Paul Vacca

Un prix littéraire européen né à 3 466 m d’altitude…

Paul Vacca Romancier, essayiste et consultant

Le prix européen Grand Continent 2022 a été remporté par La Bajamar”, deuxième roman de l’Espagnole Aroa Moreno Durán.

Le 18 décembre 2022, à 3.466 m d’altitude, au coeur du massif du Mont-Blanc, un nouveau prix littéraire a été remis. Lancé par la revue européenne Grand Continent, le prix 3466 a pour ambition de “provoquer la rencontre d’un grand récit européen avec son public”. En finançant – grâce à une dotation valorisée à 100.000 euros – ses traductions dans les différents pays d’Europe et en accompagnant la promotion du livre dans les cinq aires linguistiques du prix (allemand, espagnol, français, italien et polonais). Et contribuer ainsi à ce que le livre élu rayonne de Palerme à Berlin, de Cracovie à Séville en passant par Bruxelles, Vienne, Paris depuis Courmayeur, commune alpine du Val d’Aoste où le prix a été remis.

Mais comment détecter le grand livre européen en devenir? Comment faire émerger les nouvelles grandes voix littéraires européennes, les Milan Kundera, Italo Calvino, Olga Tokarczuk, Günter Grass ou Annie Ernaux d’aujourd’hui? D’abord sortir ses antennes: capter les signaux faibles du livre fort. Un travail de sonde mené par les équipes de Grand Continent présentes dans les différents pays européens et qui repèrent les talents littéraires émergents.

Ensuite, proposer une sélection de cinq livres (un par langue) à un jury prestigieux. Composé de jurés non seulement à haute teneur littéraire mais capables aussi de penser collectivement en Européens et de créer des ponts entre les différentes langues: Nora Bossong, écrivaine allemande ; Patrick Boucheron, historien français ; Barbara Cassin, philosophe et helléniste française, membre de l’Académie française ; Galyna Dranenko, directrice du département universitaire de traduction ukrainienne ; Giuliano da Empoli, écrivain italo-suisse ; Alberto Manguel, écrivain, argentino-canadien ; Andrea Marcolongo, essayiste et helléniste italienne et Agata Tuszy?ska, écrivaine polonaise. Tous entretiennent un dialogue permanent avec les autres langages européens, incarnant par leur action la phrase d’Umberto Eco: “La langue de l’Europe, c’est la traduction”.

Le Prix Grand Continent 2022 a été remporté par La Bajamar, le deuxième roman d’ Aroa Moreno Durán, jeune auteure espagnole née à Madrid. On pourra, pour sourire, souligner l’ironie qu’il y a à couronner à haute altitude un roman dont le titre signifie “Marée basse” en français. Mais surtout, par ce choix, le jury a fait valoir ce qui à ses yeux constituait un grand récit littéraire européen.

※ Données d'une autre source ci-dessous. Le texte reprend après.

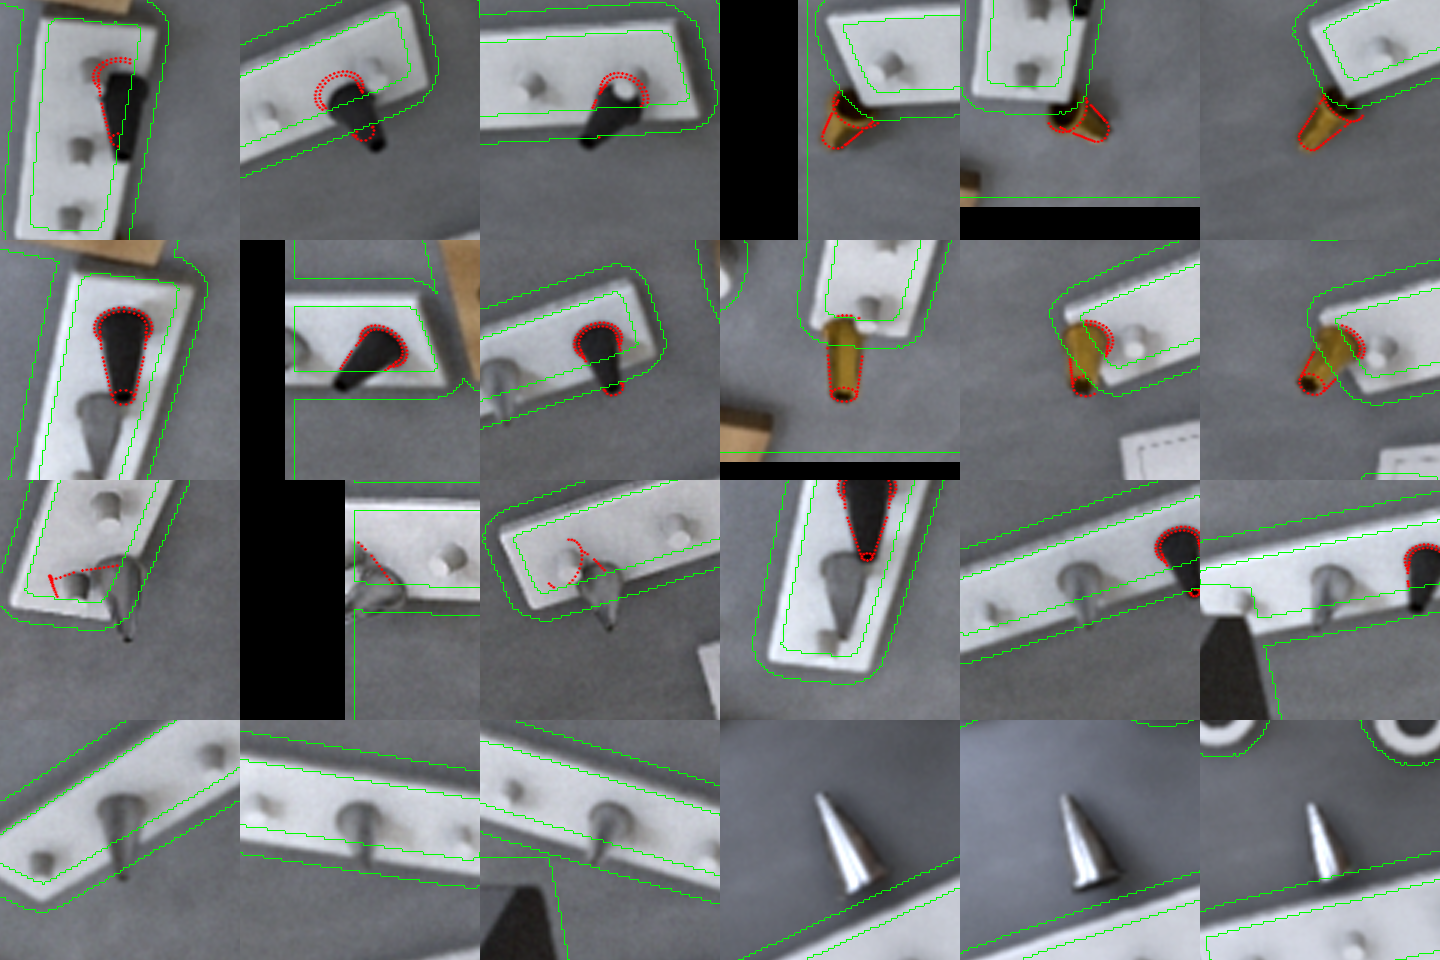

D’abord, en distinguant la puissance évocatrice d’un ancrage culturel. La Bajamar met en scène, à travers trois générations de femmes, la question de la transmission de la mémoire et des cicatrices du passé. Comment vivre avec les ombres de Guernica ou des violences de l’ETA? Ensuite, en récompensant un livre qui capte le zeitgeist européen contemporain: cette idée d’une espérance qui semble se retirer ou s’éloigner comme la marée. Cette guerre civile, dite et non dite, qui hante la mémoire de ces femmes et qui constitue une menace toujours présente en Europe.

Et enfin, en plébiscitant, à rebours de la littérature mondialisée d’aujourd’hui, un livre qui entretient un rapport charnel à sa langue d’origine, le basque. Langue singulière et en partie intraduisible. Or, en assumant cette part a priori incommunicable, ce prix souligne cette alchimie particulière que partagent l’Europe et la littérature, et donc tout grand récit européen: la capacité à faire jaillir des différences profondes et intimes de chacun ce qui fait notre vaste horizon commun.